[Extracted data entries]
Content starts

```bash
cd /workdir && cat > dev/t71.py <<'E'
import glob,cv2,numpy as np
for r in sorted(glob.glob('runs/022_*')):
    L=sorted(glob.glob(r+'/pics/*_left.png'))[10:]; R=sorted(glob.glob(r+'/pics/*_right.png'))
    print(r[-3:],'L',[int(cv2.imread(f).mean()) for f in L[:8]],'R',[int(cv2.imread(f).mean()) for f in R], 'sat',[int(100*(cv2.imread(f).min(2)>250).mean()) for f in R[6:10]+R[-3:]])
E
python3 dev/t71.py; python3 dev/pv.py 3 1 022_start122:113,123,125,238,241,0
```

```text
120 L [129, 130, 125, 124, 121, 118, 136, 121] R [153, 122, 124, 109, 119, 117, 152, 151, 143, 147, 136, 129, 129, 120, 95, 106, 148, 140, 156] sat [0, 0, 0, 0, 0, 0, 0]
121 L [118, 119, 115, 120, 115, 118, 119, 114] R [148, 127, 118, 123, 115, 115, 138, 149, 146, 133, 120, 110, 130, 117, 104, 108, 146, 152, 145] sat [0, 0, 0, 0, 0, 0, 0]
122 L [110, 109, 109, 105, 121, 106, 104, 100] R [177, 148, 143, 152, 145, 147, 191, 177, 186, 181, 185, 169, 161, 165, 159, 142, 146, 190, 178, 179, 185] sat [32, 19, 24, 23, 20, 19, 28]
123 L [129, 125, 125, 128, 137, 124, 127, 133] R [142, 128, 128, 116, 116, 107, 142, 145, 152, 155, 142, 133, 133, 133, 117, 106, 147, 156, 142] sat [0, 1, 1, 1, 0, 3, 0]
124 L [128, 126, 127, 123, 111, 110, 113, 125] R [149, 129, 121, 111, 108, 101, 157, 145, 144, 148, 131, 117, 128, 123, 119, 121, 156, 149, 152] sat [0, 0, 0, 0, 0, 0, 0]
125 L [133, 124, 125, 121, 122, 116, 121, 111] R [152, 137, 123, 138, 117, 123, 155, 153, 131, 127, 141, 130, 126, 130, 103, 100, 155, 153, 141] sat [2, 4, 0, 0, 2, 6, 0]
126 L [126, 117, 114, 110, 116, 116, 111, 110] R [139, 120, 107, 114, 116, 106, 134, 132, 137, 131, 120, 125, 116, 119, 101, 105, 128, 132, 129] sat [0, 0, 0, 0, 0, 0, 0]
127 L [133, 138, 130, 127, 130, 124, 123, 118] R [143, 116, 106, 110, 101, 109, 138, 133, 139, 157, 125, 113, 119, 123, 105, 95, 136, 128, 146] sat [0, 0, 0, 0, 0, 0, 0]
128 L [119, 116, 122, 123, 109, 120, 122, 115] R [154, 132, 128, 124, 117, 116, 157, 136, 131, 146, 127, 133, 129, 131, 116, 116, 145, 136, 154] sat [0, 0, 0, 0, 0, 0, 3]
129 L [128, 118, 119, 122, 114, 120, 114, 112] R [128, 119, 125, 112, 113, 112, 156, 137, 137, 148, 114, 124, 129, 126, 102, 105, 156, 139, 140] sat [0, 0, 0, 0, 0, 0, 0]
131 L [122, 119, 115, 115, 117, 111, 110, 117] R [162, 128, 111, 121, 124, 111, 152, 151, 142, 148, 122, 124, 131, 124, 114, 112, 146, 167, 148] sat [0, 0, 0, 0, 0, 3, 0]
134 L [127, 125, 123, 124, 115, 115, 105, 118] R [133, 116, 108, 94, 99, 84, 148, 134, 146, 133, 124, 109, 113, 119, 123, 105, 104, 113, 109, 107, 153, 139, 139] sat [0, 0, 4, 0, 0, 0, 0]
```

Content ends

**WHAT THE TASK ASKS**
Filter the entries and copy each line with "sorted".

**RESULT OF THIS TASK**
for r in sorted(glob.glob('runs/022_*')):
    L=sorted(glob.glob(r+'/pics/*_left.png'))[10:]; R=sorted(glob.glob(r+'/pics/*_right.png'))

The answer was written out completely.